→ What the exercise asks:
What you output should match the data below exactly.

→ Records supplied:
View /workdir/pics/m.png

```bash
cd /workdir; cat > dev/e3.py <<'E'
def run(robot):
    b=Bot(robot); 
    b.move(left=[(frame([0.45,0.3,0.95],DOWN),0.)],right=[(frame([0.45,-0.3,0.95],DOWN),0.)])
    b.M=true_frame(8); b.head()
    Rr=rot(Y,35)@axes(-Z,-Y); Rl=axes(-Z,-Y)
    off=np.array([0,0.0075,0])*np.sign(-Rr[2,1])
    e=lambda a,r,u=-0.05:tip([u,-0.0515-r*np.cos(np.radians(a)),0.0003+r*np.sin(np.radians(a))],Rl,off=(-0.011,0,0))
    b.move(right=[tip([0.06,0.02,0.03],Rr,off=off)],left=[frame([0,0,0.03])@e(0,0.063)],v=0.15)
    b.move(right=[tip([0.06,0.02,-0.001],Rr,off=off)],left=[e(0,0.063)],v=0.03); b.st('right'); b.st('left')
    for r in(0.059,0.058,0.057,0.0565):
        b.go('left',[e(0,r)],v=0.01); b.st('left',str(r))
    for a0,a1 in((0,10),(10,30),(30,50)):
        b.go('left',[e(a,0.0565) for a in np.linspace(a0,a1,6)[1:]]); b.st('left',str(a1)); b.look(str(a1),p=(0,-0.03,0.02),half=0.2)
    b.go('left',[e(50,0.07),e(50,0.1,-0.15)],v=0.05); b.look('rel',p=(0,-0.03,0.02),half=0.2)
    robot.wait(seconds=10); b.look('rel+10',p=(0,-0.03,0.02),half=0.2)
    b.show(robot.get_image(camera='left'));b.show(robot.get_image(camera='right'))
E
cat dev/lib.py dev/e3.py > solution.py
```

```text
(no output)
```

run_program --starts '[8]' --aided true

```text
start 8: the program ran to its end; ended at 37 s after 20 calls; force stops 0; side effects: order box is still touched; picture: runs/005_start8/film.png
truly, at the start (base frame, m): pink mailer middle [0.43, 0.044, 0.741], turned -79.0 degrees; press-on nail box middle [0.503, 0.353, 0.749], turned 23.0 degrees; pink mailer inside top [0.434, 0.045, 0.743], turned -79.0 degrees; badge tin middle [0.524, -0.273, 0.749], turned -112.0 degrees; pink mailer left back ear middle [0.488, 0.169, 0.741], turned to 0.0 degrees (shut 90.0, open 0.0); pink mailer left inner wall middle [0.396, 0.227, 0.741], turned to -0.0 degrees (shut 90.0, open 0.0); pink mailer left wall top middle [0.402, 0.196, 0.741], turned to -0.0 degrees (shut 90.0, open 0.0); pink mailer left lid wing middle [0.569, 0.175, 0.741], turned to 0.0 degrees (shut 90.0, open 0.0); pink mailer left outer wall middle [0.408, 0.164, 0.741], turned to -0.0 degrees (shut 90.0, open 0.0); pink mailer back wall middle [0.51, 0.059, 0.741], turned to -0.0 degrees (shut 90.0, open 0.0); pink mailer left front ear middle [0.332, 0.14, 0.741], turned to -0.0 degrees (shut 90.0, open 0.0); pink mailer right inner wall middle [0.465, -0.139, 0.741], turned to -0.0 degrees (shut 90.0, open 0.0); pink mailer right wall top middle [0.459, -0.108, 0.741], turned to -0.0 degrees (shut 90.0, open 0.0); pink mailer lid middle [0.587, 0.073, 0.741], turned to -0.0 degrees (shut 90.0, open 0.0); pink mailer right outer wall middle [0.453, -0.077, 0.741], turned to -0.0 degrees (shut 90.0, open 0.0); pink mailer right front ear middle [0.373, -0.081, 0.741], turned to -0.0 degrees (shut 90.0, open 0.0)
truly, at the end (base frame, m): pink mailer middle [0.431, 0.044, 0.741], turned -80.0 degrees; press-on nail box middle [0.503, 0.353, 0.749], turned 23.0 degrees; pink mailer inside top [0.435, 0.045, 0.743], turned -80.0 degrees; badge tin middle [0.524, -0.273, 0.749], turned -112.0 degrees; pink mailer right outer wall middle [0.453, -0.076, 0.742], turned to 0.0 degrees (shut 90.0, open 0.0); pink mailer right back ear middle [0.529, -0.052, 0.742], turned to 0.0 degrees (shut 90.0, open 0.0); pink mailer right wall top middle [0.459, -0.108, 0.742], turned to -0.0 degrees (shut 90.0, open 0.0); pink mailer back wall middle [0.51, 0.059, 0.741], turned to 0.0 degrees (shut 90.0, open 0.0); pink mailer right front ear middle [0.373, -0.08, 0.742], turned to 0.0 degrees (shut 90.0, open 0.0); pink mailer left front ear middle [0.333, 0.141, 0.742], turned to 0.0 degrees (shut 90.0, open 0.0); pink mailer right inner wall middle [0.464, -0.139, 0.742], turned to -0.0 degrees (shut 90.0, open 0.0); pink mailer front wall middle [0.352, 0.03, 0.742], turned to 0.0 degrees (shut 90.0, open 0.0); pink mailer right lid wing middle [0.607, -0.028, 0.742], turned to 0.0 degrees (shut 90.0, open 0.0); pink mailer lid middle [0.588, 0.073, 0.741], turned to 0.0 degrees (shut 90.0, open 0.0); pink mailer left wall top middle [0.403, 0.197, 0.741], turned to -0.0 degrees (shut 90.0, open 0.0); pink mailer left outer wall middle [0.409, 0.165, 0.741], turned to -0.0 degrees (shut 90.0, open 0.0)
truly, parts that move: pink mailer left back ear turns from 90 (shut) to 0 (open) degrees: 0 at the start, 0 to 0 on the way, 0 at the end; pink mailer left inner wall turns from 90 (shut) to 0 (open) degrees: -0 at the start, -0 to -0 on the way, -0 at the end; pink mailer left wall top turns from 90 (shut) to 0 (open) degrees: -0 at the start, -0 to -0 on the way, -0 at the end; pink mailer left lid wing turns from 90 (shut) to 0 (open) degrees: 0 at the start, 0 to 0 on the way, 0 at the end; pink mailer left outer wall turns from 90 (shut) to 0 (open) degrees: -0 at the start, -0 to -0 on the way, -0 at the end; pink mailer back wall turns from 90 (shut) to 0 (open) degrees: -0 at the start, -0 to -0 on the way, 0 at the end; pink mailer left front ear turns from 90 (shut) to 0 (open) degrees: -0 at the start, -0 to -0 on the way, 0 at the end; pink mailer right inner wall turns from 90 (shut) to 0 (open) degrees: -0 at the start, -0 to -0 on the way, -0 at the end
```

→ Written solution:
View /workdir/pics/m.png

```bash
cd /workdir; cat > dev/e3.py <<'E'
def run(robot):
    b=Bot(robot); 
    b.move(left=[(frame([0.45,0.3,0.95],DOWN),0.)],right=[(frame([0.45,-0.3,0.95],DOWN),0.)])
    b.M=true_frame(8); b.head()
    Rr=rot(Y,35)@axes(-Z,-Y); Rl=axes(-Z,-Y)
    off=np.array([0,0.0075,0])*np.sign(-Rr[2,1])
    e=lambda a,r,u=-0.05:tip([u,-0.0515-r*np.cos(np.radians(a)),0.0003+r*np.sin(np.radians(a))],Rl,off=(-0.011,0,0))
    b.move(right=[tip([0.06,0.02,0.03],Rr,off=off)],left=[frame([0,0,0.03])@e(0,0.063)],v=0.15)
    b.move(right=[tip([0.06,0.02,-0.001],Rr,off=off)],left=[e(0,0.063)],v=0.03); b.st('right'); b.st('left')
    for r in(0.059,0.058,0.057,0.0565):
        b.go('left',[e(0,r)],v=0.01); b.st('left',str(r))
    for a0,a1 in((0,10),(10,30),(30,50)):
        b.go('left',[e(a,0.0565) for a in np.linspace(a0,a1,6)[1:]]); b.st('left',str(a1)); b.look(str(a1),p=(0,-0.03,0.02),half=0.2)
    b.go('left',[e(50,0.07),e(50,0.1,-0.15)],v=0.05); b.look('rel',p=(0,-0.03,0.02),half=0.2)
    robot.wait(seconds=10); b.look('rel+10',p=(0,-0.03,0.02),half=0.2)
    b.show(robot.get_image(camera='left'));b.show(robot.get_image(camera='right'))
E
cat dev/lib.py dev/e3.py > solution.py
```

```text
(no output)
```

run_program --starts '[8]' --aided true

```text
start 8: the program ran to its end; ended at 37 s after 20 calls; force stops 0; side effects: order box is still touched; picture: runs/005_start8/film.png
truly, at the start (base frame, m): pink mailer middle [0.43, 0.044, 0.741], turned -79.0 degrees; press-on nail box middle [0.503, 0.353, 0.749], turned 23.0 degrees; pink mailer inside top [0.434, 0.045, 0.743], turned -79.0 degrees; badge tin middle [0.524, -0.273, 0.749], turned -112.0 degrees; pink mailer left back ear middle [0.488, 0.169, 0.741], turned to 0.0 degrees (shut 90.0, open 0.0); pink mailer left inner wall middle [0.396, 0.227, 0.741], turned to -0.0 degrees (shut 90.0, open 0.0); pink mailer left wall top middle [0.402, 0.196, 0.741], turned to -0.0 degrees (shut 90.0, open 0.0); pink mailer left lid wing middle [0.569, 0.175, 0.741], turned to 0.0 degrees (shut 90.0, open 0.0); pink mailer left outer wall middle [0.408, 0.164, 0.741], turned to -0.0 degrees (shut 90.0, open 0.0); pink mailer back wall middle [0.51, 0.059, 0.741], turned to -0.0 degrees (shut 90.0, open 0.0); pink mailer left front ear middle [0.332, 0.14, 0.741], turned to -0.0 degrees (shut 90.0, open 0.0); pink mailer right inner wall middle [0.465, -0.139, 0.741], turned to -0.0 degrees (shut 90.0, open 0.0); pink mailer right wall top middle [0.459, -0.108, 0.741], turned to -0.0 degrees (shut 90.0, open 0.0); pink mailer lid middle [0.587, 0.073, 0.741], turned to -0.0 degrees (shut 90.0, open 0.0); pink mailer right outer wall middle [0.453, -0.077, 0.741], turned to -0.0 degrees (shut 90.0, open 0.0); pink mailer right front ear middle [0.373, -0.081, 0.741], turned to -0.0 degrees (shut 90.0, open 0.0)
truly, at the end (base frame, m): pink mailer middle [0.431, 0.044, 0.741], turned -80.0 degrees; press-on nail box middle [0.503, 0.353, 0.749], turned 23.0 degrees; pink mailer inside top [0.435, 0.045, 0.743], turned -80.0 degrees; badge tin middle [0.524, -0.273, 0.749], turned -112.0 degrees; pink mailer right outer wall middle [0.453, -0.076, 0.742], turned to 0.0 degrees (shut 90.0, open 0.0); pink mailer right back ear middle [0.529, -0.052, 0.742], turned to 0.0 degrees (shut 90.0, open 0.0); pink mailer right wall top middle [0.459, -0.108, 0.742], turned to -0.0 degrees (shut 90.0, open 0.0); pink mailer back wall middle [0.51, 0.059, 0.741], turned to 0.0 degrees (shut 90.0, open 0.0); pink mailer right front ear middle [0.373, -0.08, 0.742], turned to 0.0 degrees (shut 90.0, open 0.0); pink mailer left front ear middle [0.333, 0.141, 0.742], turned to 0.0 degrees (shut 90.0, open 0.0); pink mailer right inner wall middle [0.464, -0.139, 0.742], turned to -0.0 degrees (shut 90.0, open 0.0); pink mailer front wall middle [0.352, 0.03, 0.742], turned to 0.0 degrees (shut 90.0, open 0.0); pink mailer right lid wing middle [0.607, -0.028, 0.742], turned to 0.0 degrees (shut 90.0, open 0.0); pink mailer lid middle [0.588, 0.073, 0.741], turned to 0.0 degrees (shut 90.0, open 0.0); pink mailer left wall top middle [0.403, 0.197, 0.741], turned to -0.0 degrees (shut 90.0, open 0.0); pink mailer left outer wall middle [0.409, 0.165, 0.741], turned to -0.0 degrees (shut 90.0, open 0.0)
truly, parts that move: pink mailer left back ear turns from 90 (shut) to 0 (open) degrees: 0 at the start, 0 to 0 on the way, 0 at the end; pink mailer left inner wall turns from 90 (shut) to 0 (open) degrees: -0 at the start, -0 to -0 on the way, -0 at the end; pink mailer left wall top turns from 90 (shut) to 0 (open) degrees: -0 at the start, -0 to -0 on the way, -0 at the end; pink mailer left lid wing turns from 90 (shut) to 0 (open) degrees: 0 at the start, 0 to 0 on the way, 0 at the end; pink mailer left outer wall turns from 90 (shut) to 0 (open) degrees: -0 at the start, -0 to -0 on the way, -0 at the end; pink mailer back wall turns from 90 (shut) to 0 (open) degrees: -0 at the start, -0 to -0 on the way, 0 at the end; pink mailer left front ear turns from 90 (shut) to 0 (open) degrees: -0 at the start, -0 to -0 on the way, 0 at the end; pink mailer right inner wall turns from 90 (shut) to 0 (open) degrees: -0 at the start, -0 to -0 on the way, -0 at the end
```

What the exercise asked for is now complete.